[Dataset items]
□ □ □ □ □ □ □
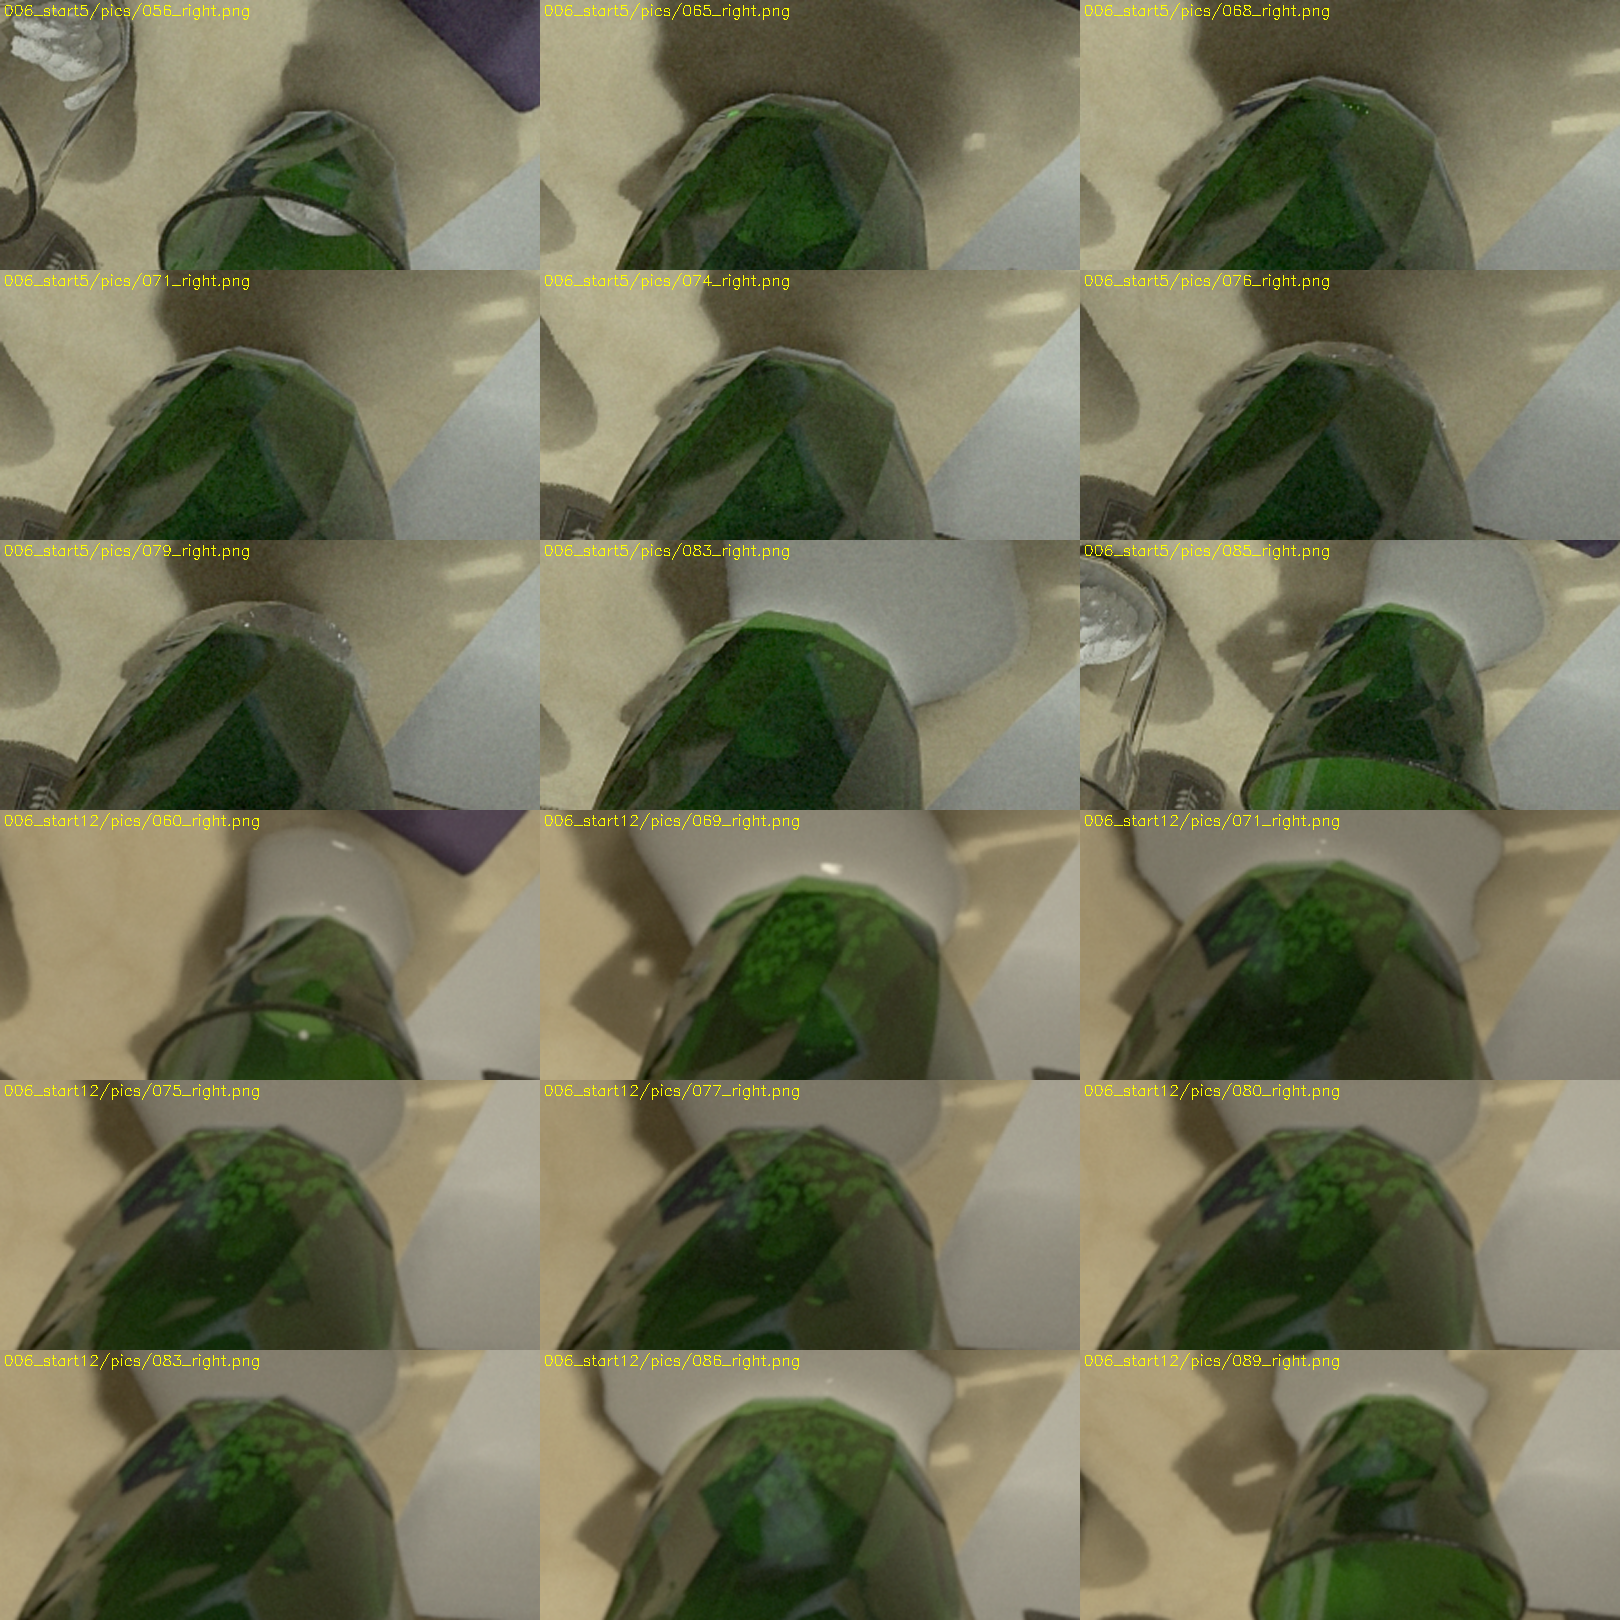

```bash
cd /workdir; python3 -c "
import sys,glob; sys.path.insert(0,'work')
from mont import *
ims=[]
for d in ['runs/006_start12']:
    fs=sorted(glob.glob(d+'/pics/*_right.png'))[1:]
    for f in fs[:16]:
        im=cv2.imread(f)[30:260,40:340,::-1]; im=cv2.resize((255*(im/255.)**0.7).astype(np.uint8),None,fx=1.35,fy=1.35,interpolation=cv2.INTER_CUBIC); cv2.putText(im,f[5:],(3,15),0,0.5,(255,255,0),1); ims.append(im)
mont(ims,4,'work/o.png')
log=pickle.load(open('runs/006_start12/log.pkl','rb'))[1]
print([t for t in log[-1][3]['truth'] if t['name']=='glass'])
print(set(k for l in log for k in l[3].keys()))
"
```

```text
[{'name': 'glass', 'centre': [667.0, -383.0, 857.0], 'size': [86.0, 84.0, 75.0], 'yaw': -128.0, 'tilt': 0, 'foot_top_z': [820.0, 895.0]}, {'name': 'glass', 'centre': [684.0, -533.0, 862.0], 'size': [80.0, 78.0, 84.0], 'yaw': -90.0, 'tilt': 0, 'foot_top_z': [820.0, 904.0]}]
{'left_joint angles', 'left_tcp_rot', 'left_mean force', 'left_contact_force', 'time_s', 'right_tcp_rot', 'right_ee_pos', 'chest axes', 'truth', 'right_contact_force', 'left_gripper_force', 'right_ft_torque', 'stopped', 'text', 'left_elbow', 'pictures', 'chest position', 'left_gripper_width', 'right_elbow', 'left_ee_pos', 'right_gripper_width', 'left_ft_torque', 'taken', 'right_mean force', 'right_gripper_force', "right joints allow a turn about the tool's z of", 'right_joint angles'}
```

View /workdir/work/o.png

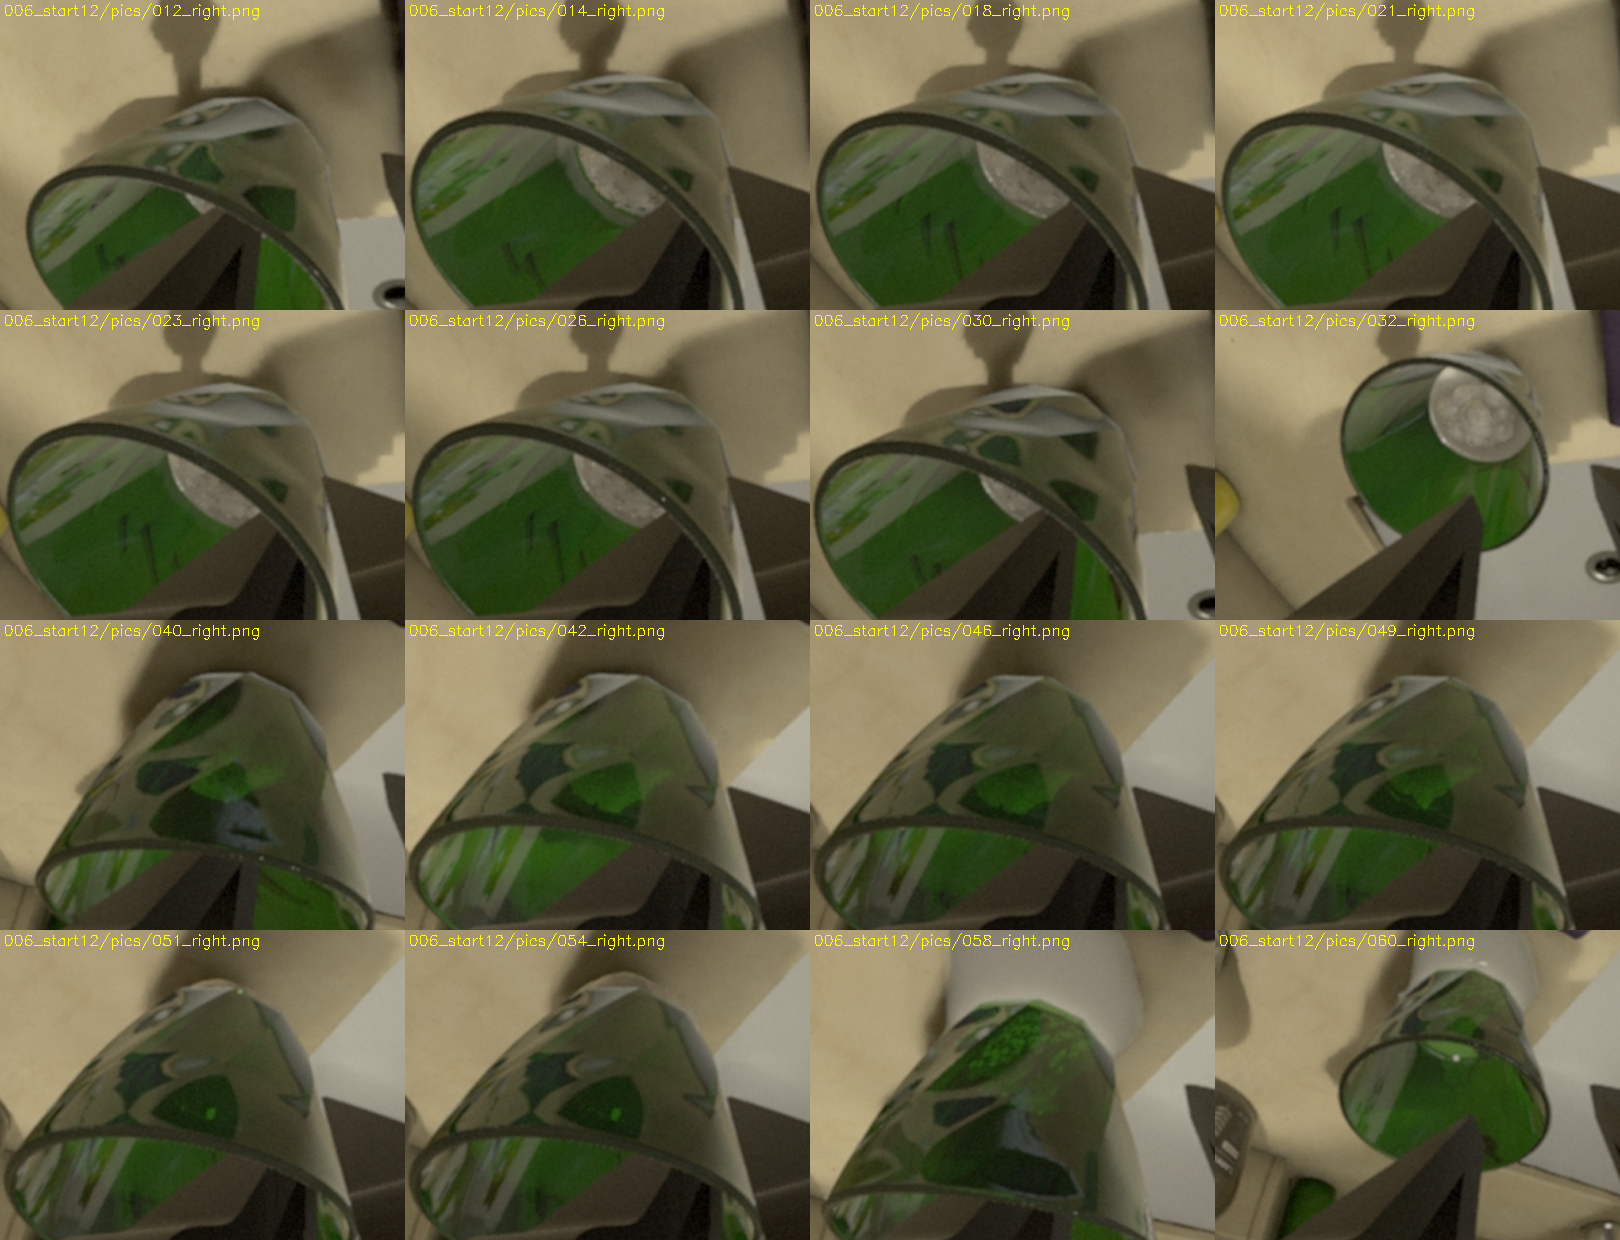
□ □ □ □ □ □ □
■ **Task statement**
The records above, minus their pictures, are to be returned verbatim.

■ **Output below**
```bash
cd /workdir; python3 -c "
import sys,glob; sys.path.insert(0,'work')
from mont import *
ims=[]
for d in ['runs/006_start12']:
    fs=sorted(glob.glob(d+'/pics/*_right.png'))[1:]
    for f in fs[:16]:
        im=cv2.imread(f)[30:260,40:340,::-1]; im=cv2.resize((255*(im/255.)**0.7).astype(np.uint8),None,fx=1.35,fy=1.35,interpolation=cv2.INTER_CUBIC); cv2.putText(im,f[5:],(3,15),0,0.5,(255,255,0),1); ims.append(im)
mont(ims,4,'work/o.png')
log=pickle.load(open('runs/006_start12/log.pkl','rb'))[1]
print([t for t in log[-1][3]['truth'] if t['name']=='glass'])
print(set(k for l in log for k in l[3].keys()))
"
```

```text
[{'name': 'glass', 'centre': [667.0, -383.0, 857.0], 'size': [86.0, 84.0, 75.0], 'yaw': -128.0, 'tilt': 0, 'foot_top_z': [820.0, 895.0]}, {'name': 'glass', 'centre': [684.0, -533.0, 862.0], 'size': [80.0, 78.0, 84.0], 'yaw': -90.0, 'tilt': 0, 'foot_top_z': [820.0, 904.0]}]
{'left_joint angles', 'left_tcp_rot', 'left_mean force', 'left_contact_force', 'time_s', 'right_tcp_rot', 'right_ee_pos', 'chest axes', 'truth', 'right_contact_force', 'left_gripper_force', 'right_ft_torque', 'stopped', 'text', 'left_elbow', 'pictures', 'chest position', 'left_gripper_width', 'right_elbow', 'left_ee_pos', 'right_gripper_width', 'left_ft_torque', 'taken', 'right_mean force', 'right_gripper_force', "right joints allow a turn about the tool's z of", 'right_joint angles'}
```

View /workdir/work/o.png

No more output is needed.